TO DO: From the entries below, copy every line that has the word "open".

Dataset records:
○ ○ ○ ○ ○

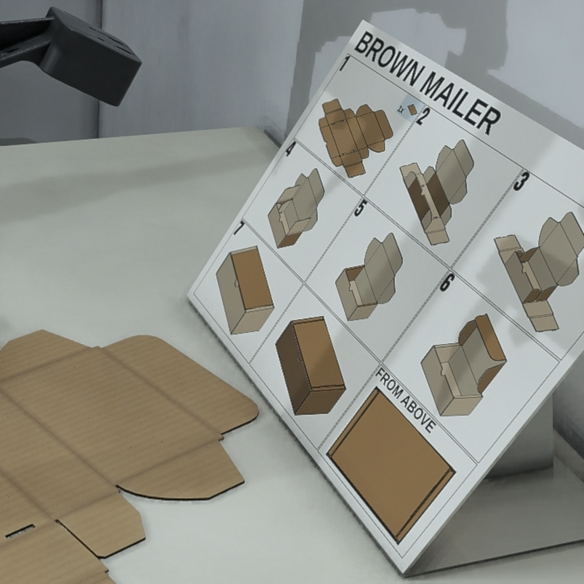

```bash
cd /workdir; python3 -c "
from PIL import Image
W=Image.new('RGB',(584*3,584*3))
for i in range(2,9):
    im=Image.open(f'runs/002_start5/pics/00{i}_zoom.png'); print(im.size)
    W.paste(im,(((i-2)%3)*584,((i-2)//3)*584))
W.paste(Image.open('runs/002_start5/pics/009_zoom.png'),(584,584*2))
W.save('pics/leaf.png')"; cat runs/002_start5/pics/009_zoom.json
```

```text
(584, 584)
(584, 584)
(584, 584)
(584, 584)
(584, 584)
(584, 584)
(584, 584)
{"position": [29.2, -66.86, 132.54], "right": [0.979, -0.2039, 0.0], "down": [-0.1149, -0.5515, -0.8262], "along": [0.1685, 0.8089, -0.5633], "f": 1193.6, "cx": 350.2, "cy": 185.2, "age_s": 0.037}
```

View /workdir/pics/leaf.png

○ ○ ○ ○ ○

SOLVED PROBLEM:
    im=Image.open(f'runs/002_start5/pics/00{i}_zoom.png'); print(im.size)
W.paste(Image.open('runs/002_start5/pics/009_zoom.png'),(584,584*2))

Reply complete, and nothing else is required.